Mario (Massimo De Francovich), a carpenter with no work who obsesses over his savings, counting and recounting them over and over again, is the hero of this sad elegy filmed in 35mm. As a result of his maniacal preoccupation with controlling his expenditure, he fails to see the phenomenal source of capital growing ever more tangible before his eyes: his wife who is dying of old age. Meanwhile, in a house on the other side of the forest lives Marta (Ivana Roscic), a chestnut seller short on funds due to a lack of customers able to buy what she is selling. This young woman’s sole desire is to travel, to leave Europe; but her lack of liquidity, as well as the memory of her husband, who disappeared after signing up to the army, is stopping her from taking off and fulfilling her dream.

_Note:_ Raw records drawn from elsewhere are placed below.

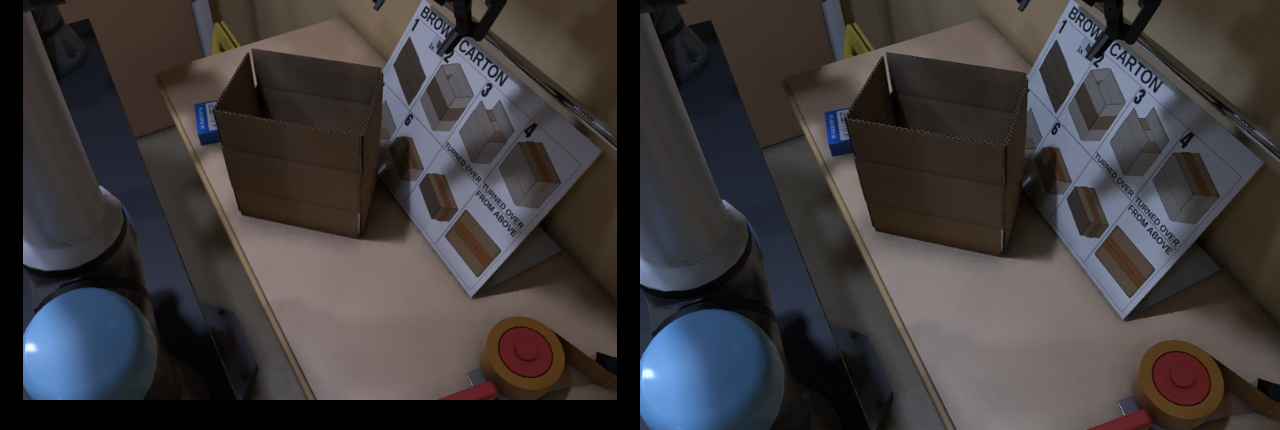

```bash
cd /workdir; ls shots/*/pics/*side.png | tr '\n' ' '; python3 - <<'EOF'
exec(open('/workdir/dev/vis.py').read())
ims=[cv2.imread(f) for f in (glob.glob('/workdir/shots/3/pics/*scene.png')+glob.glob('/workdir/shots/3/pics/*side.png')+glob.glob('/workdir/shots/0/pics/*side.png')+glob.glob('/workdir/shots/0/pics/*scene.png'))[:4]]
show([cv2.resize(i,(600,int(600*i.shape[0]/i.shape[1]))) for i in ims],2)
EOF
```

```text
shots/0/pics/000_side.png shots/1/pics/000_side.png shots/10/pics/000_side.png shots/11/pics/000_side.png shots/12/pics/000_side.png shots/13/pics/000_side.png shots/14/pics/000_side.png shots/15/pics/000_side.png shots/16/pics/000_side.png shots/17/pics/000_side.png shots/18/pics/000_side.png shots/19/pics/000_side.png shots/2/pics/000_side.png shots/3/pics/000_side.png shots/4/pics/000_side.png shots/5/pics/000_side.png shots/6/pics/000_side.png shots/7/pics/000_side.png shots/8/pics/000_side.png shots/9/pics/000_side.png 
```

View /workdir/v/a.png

Stories from the Chestnut Woods tells of the accidental meeting beneath the chestnut trees of these two lost souls, who will help one another to heal the wounds which continue to pain them. The moment of their meeting, and their individual past lives, are told to us in a circular fashion rather than in any chronological order, and, slowly but surely, the dream-like episodes in the film, which represent what’s going on in the minds of these characters (their memories, their dreams, their nightmares and sometimes their hallucinations), gain ground over reality-fuelled sequences, transforming this work into a poetic dream on the subject of bereavement and pain.

Stories from the Chestnut Woods was produced by Slovenian group Nosorogi alongside Italian outfit Transmedia, with international sales in the hands of Cercamon (United Arab Emirates).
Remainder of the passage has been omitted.